FIG. 11 is a top view and a side sectional view showing a state in which the center pin 224 and the ring magnet 240 are combined. The center pin 224 and the ring-shaped magnet 240 exert repulsive force / attractive force on each other, but the neutral surface 224a of the center pin 224 and the neutral surface 245 of the ring-shaped magnet 240 are balanced on the same plane. At this time, the N pole portion of the center pin 224 faces the S pole portion inside the half ring magnets 241 and 243, and the S pole portion of the center pin 224 is the half ring magnets 242 and 244.
It faces the north pole portion inside.

Because of this structure, the second
According to the second embodiment, the galvano mirror 2 (except when the galvano mirror 26 is rotationally driven) is used as in the first embodiment.
6 can always be held in the neutral position.

[0036]

As described above, according to the holding structure of the galvano mirror of the present invention, it is possible to hold the galvano mirror at a predetermined rotational position except when the galvano mirror is rotationally driven. To be

[Brief description of drawings]

FIG. 1 is a diagram showing a basic configuration of a magneto-optical disk device according to an embodiment.

FIG. 2 is a diagram showing a tip portion of a rotating arm.

FIG. 3 is a cross-sectional view showing a floating type optical unit.

FIG. 4 is a plan view showing an internal configuration of a rotating arm.

FIG. 5 is a side sectional view of a rotating arm.

FIG. 6 is a perspective view showing the galvanometer mirror assembly according to the first embodiment.

FIG. 7 is a side sectional view showing the galvanomirror assembly of FIG.

FIG. 8 is a perspective view showing the center pin and the ring magnet of FIG.

9 is a cross-sectional view showing the center pin and the ring magnet of FIG.

FIG. 10 is a perspective view showing a galvanometer mirror assembly according to a second embodiment.

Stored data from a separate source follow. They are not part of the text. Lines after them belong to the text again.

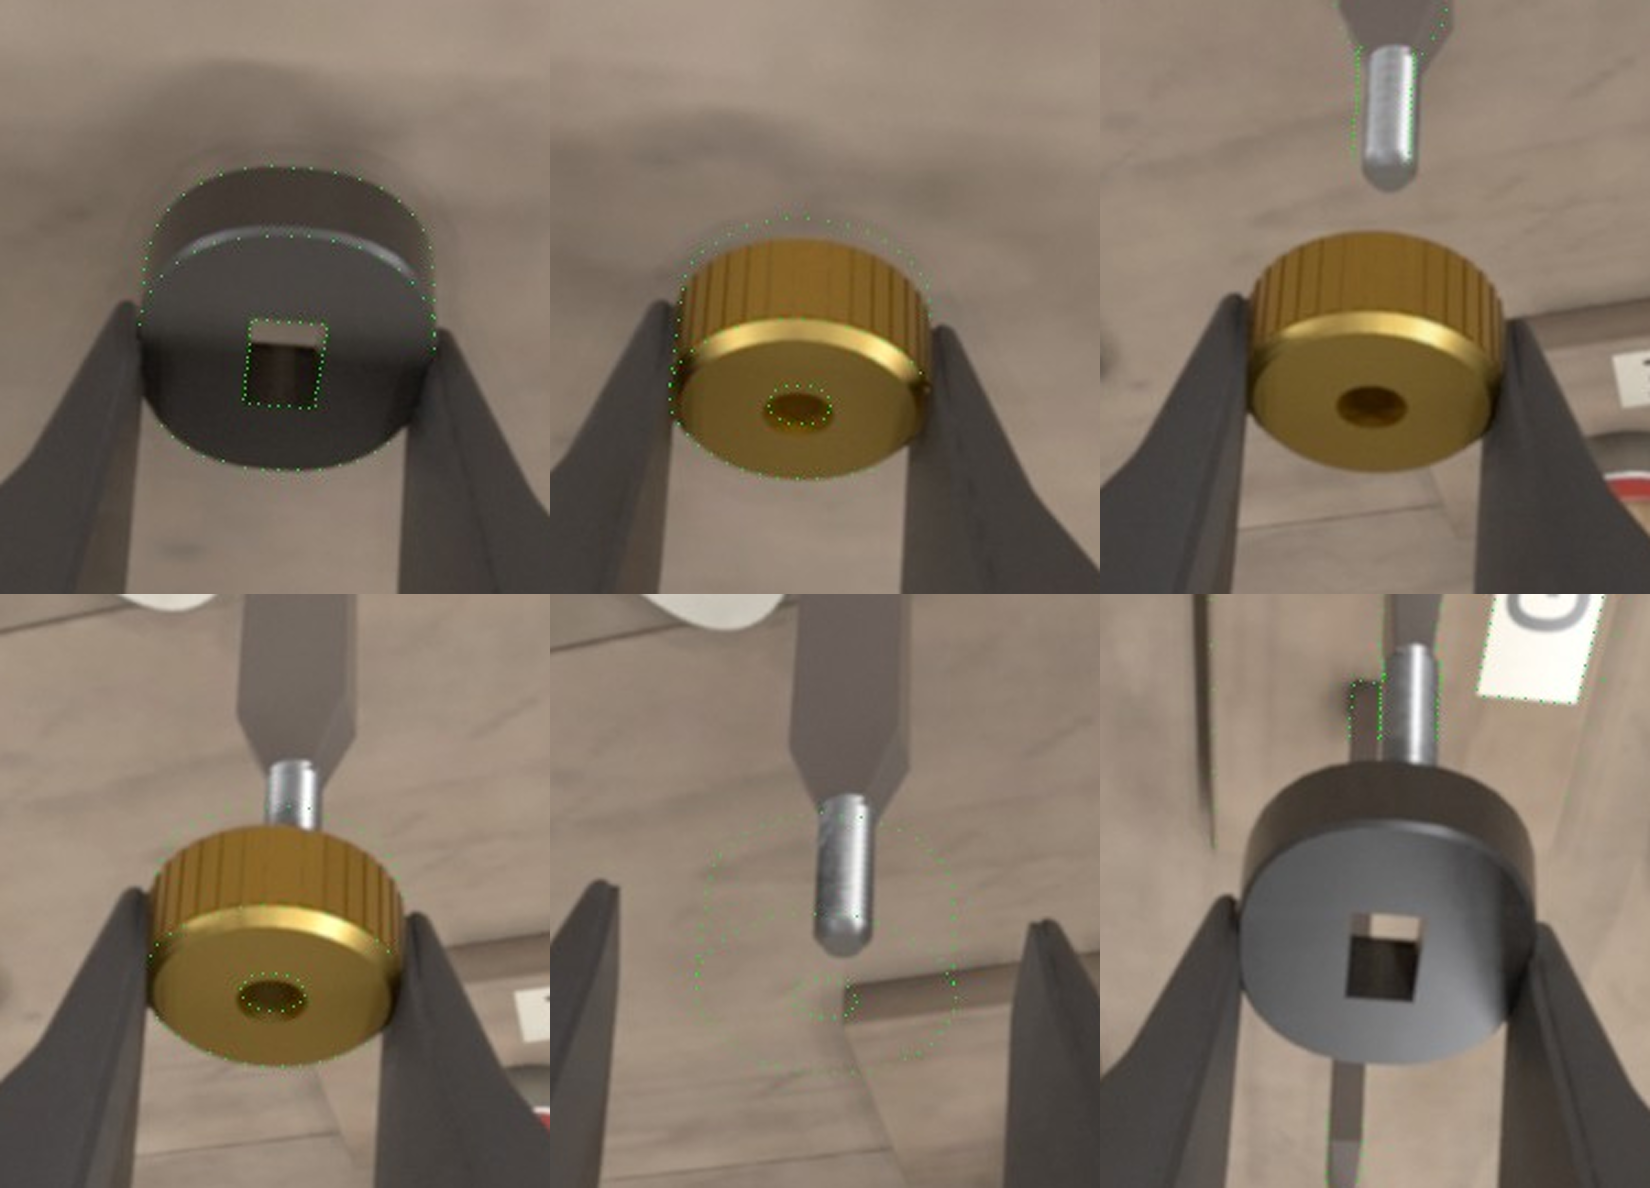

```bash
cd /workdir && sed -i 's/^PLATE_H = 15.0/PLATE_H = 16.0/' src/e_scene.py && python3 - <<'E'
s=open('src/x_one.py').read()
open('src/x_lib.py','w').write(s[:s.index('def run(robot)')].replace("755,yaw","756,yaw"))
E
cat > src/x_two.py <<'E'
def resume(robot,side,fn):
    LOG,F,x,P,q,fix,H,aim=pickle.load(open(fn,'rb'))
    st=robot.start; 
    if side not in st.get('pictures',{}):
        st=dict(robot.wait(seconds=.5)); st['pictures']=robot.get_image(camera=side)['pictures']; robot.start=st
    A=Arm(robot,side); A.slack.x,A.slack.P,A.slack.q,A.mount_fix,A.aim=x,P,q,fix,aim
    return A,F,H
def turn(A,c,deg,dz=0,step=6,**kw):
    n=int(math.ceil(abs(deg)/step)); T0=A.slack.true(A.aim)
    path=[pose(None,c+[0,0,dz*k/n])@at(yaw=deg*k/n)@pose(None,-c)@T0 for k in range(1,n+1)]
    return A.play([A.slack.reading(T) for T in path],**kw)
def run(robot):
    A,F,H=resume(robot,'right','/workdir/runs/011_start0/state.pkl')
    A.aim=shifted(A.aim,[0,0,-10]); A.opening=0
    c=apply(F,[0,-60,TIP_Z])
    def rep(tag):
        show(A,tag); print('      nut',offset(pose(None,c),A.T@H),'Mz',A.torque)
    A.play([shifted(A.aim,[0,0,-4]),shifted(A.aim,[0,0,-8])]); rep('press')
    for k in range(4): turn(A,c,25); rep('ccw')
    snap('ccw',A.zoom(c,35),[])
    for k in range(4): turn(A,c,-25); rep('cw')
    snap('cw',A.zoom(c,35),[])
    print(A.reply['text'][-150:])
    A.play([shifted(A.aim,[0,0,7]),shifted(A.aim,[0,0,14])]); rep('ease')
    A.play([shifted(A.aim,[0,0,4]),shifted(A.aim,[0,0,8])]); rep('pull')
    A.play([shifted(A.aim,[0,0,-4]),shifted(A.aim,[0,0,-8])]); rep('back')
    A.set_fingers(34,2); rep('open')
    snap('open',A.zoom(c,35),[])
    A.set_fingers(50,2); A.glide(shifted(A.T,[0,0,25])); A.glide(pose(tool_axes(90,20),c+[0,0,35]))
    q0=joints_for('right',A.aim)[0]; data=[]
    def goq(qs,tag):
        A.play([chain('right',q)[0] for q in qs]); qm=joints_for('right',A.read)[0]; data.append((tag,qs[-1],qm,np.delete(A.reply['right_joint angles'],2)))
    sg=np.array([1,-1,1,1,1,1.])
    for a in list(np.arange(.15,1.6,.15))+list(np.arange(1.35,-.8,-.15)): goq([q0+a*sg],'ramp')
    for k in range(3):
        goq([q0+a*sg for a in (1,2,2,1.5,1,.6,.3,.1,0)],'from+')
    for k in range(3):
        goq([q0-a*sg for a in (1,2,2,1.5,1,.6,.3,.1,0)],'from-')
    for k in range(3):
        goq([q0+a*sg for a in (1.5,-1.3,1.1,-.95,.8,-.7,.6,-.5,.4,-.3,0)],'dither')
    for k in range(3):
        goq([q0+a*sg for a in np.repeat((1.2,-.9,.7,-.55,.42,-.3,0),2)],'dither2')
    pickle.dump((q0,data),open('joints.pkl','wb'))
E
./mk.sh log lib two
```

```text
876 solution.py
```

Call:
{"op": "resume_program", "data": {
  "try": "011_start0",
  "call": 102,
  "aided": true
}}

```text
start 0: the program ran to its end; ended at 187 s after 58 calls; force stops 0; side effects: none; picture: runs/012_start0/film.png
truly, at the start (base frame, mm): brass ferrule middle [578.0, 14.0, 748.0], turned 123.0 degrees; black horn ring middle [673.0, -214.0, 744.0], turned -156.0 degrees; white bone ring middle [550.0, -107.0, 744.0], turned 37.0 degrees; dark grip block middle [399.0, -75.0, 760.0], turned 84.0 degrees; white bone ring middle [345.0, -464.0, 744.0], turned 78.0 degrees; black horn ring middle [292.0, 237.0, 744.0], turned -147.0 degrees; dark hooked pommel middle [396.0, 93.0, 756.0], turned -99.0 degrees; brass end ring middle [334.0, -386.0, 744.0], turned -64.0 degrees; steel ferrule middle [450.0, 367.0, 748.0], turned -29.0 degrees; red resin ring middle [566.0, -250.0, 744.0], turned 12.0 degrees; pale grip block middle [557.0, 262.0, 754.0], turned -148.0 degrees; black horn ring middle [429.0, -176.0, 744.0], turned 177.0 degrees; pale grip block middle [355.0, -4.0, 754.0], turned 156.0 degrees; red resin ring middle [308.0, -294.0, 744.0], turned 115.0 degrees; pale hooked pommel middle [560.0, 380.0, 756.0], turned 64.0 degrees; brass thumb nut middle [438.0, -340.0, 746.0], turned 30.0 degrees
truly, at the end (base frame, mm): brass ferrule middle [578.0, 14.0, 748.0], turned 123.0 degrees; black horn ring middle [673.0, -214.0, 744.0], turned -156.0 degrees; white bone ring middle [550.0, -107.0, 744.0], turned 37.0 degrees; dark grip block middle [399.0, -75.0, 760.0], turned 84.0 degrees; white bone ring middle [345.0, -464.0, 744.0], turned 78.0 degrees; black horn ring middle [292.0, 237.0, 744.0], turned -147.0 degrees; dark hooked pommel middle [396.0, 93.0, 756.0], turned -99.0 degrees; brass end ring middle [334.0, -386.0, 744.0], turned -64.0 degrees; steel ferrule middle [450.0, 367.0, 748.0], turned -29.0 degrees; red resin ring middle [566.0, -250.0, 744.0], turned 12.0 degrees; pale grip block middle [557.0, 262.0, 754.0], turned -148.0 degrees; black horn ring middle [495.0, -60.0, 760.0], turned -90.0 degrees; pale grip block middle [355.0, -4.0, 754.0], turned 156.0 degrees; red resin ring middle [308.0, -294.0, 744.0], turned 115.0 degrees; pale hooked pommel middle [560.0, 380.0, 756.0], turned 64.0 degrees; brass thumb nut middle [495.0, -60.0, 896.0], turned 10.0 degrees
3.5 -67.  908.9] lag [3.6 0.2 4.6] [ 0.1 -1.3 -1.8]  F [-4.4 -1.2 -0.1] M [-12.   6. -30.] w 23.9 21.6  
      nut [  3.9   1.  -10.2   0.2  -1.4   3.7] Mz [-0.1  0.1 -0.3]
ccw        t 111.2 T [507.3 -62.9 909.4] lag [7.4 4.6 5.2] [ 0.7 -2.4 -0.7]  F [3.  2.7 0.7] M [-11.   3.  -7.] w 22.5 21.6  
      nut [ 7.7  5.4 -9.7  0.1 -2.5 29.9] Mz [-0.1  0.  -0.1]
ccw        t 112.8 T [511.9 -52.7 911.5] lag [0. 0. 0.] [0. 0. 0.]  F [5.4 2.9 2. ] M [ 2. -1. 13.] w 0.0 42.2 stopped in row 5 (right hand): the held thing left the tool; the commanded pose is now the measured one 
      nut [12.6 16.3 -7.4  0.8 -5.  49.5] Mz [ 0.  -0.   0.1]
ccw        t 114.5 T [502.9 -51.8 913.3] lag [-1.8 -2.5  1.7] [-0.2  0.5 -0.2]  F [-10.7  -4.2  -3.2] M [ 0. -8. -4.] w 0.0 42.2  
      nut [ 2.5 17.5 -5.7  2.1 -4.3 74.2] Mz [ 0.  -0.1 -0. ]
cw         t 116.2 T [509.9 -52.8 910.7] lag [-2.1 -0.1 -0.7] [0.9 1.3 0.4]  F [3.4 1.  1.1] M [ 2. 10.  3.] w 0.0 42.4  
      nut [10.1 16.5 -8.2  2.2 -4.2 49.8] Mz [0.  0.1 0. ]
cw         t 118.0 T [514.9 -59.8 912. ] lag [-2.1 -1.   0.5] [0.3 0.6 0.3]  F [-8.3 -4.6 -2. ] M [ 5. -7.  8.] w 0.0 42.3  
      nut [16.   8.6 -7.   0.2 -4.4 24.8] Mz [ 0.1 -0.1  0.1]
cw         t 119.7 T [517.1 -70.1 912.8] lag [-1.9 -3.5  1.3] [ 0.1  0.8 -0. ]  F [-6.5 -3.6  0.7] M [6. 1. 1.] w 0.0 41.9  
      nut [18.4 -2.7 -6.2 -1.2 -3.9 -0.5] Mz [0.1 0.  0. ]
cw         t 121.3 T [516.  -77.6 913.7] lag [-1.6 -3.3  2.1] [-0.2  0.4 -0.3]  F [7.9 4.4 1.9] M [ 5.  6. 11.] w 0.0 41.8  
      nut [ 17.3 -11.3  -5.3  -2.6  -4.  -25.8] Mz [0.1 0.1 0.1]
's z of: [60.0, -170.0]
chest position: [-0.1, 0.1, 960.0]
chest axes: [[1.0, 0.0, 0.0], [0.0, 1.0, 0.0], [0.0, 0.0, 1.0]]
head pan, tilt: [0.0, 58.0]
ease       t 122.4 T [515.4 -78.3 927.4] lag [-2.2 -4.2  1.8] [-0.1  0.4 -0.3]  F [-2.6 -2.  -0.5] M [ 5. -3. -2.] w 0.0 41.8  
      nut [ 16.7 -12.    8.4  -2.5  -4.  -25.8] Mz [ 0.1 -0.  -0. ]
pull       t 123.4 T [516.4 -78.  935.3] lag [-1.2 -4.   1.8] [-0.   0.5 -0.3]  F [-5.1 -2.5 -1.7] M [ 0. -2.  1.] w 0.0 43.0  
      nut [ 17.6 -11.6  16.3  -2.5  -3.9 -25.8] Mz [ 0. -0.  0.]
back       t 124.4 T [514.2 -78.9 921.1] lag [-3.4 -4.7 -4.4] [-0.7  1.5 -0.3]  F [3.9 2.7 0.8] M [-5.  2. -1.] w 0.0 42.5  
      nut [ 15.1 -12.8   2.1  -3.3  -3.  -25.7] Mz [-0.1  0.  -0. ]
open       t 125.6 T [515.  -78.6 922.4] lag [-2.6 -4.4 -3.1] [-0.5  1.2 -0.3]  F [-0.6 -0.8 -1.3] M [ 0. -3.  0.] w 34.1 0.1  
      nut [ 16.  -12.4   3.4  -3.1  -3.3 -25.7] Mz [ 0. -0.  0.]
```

11 is a perspective view showing the center pin and the ring magnet of FIG.

[Explanation of symbols]

26 Galvo Mirror 27 Galvo mirror assembly 100 mirror holder 106, 108 bearing 122,124 Center pin 140 ring magnet 150 stator 224 Center pin 240 ring magnet

Claims (6)

(57) [Claims] 1. A movable part to which a galvano mirror is fixed,
A fixed part that holds the movable part rotatably around a predetermined rotation axis, and a galvanomirror assembly that is provided at a position corresponding to the rotation axis of the movable part.
One shaft member, two bearings provided in the fixed portion and respectively receiving the two shaft members, a movable magnet that is a magnet formed in at least one of the shaft members, and the at least one shaft member And a fixed-side magnet that is a magnet disposed in the fixed portion so as to face the fixed-side magnet, and when the galvano-mirror rotates from a predetermined rotation position, the movable-side magnet and the fixed-side magnet cause an action. ,
The holding structure for the galvano mirror, wherein the galvano mirror is biased in a direction to return to the predetermined rotation position. 2. The holding structure for a galvano mirror according to claim 1, wherein the fixed-side magnet is formed in a ring shape surrounding the shaft member. 3. The inner peripheral surface of the fixed-side magnet includes a portion having the same polarity as that of the movable-side magnet.
Alternatively, the holding structure of the galvano mirror according to the item 2. 4. The outer peripheral surface of the shaft member is divided into a plurality of sections, and the plurality of sections include a portion magnetized to an N pole and a portion magnetized to an S pole. The holding structure for the galvano mirror according to any one of 1 to 3. 5. The fixed-side magnet is a combination of a plurality of magnets having an arc-shaped cross section in a ring shape, and the plurality of arc-shaped magnets are magnetized to have an S pole on the inner peripheral side and an N pole on the outer peripheral side. And a magnetized body having an N-pole on the inner peripheral side and an S-pole on the outer peripheral side.
The holding structure for the galvano mirror according to any one of 1. 6. The holding structure for a galvano mirror according to claim 1, wherein the tip of the shaft member has a predetermined spherical shape.